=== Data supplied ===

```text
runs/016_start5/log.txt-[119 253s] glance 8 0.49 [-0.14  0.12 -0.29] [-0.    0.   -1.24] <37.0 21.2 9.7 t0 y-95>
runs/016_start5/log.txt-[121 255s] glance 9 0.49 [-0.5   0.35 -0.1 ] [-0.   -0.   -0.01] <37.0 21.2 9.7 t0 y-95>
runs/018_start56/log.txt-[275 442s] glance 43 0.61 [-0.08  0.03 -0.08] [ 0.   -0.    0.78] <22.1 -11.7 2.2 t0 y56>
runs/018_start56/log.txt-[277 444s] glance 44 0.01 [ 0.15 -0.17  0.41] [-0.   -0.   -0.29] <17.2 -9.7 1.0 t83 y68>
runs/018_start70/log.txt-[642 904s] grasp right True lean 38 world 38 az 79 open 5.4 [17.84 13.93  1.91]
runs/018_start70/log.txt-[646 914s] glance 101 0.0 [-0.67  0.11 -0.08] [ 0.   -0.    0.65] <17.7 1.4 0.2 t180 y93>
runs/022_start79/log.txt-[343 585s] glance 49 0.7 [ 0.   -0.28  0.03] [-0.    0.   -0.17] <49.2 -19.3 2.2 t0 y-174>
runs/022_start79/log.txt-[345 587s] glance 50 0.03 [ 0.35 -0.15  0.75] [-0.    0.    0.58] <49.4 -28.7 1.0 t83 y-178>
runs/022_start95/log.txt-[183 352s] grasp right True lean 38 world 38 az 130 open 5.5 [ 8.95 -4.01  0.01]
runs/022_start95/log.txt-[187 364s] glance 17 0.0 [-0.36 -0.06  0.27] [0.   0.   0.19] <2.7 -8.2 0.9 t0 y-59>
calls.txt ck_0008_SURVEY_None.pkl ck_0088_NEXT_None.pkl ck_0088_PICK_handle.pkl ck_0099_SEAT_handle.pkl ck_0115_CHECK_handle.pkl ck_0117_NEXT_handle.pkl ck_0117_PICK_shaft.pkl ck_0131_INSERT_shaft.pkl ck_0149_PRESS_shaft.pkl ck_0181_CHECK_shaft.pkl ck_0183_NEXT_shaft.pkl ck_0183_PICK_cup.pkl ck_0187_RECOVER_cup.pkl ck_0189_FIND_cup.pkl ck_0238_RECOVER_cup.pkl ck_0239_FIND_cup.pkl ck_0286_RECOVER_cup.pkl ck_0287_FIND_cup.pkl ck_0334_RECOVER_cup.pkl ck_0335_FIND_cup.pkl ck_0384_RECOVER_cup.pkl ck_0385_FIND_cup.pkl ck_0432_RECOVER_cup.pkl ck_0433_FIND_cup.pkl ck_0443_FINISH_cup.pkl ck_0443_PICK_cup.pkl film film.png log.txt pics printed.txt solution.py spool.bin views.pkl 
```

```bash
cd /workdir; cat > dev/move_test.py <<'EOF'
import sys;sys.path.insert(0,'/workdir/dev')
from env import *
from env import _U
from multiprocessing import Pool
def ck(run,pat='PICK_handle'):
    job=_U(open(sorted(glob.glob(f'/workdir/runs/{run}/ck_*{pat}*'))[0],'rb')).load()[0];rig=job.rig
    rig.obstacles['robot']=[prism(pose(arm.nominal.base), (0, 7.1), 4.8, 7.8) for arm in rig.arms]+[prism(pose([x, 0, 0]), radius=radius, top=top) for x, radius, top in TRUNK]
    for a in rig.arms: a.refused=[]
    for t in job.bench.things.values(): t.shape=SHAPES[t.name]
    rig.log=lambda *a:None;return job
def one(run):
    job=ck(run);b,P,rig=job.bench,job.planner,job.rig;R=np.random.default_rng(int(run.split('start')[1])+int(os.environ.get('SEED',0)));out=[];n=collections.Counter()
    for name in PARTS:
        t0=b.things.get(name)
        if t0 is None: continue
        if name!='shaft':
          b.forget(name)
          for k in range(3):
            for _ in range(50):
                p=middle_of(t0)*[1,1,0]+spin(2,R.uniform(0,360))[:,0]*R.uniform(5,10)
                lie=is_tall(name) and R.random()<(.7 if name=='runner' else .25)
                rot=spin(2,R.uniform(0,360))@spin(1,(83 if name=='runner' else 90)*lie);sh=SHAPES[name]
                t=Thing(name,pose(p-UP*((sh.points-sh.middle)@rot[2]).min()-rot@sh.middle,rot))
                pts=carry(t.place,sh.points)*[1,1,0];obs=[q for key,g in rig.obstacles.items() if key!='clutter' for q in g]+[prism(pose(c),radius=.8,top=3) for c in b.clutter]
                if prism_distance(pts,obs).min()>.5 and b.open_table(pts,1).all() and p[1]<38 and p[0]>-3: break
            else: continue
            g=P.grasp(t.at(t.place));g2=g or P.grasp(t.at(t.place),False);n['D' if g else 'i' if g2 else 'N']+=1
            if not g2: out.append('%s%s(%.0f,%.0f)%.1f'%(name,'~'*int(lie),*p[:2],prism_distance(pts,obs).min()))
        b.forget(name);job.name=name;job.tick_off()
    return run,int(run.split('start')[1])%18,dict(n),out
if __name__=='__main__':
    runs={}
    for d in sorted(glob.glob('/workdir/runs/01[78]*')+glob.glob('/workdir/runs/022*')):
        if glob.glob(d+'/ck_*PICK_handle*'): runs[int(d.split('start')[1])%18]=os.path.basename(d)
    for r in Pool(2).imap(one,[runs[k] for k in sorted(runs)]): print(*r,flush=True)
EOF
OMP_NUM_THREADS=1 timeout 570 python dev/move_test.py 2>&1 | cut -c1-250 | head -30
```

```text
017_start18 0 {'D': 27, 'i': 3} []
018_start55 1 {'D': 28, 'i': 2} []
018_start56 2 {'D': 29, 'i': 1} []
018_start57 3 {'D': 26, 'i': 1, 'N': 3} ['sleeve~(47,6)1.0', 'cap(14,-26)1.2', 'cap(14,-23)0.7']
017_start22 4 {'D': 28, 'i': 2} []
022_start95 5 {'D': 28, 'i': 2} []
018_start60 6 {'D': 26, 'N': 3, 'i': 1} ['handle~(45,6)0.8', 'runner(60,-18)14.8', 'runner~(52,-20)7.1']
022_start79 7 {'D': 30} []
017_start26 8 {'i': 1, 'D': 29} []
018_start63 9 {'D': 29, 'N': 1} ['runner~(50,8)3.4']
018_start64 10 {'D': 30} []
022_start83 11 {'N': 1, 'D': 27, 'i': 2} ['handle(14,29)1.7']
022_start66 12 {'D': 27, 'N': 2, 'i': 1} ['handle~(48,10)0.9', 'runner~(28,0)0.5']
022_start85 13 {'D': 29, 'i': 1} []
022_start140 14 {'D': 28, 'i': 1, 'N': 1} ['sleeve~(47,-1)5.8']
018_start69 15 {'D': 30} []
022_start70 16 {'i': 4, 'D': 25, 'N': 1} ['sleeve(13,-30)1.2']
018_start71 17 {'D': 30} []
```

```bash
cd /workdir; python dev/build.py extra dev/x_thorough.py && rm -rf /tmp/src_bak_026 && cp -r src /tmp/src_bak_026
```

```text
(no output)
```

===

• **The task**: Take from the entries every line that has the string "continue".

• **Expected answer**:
        if t0 is None: continue
            else: continue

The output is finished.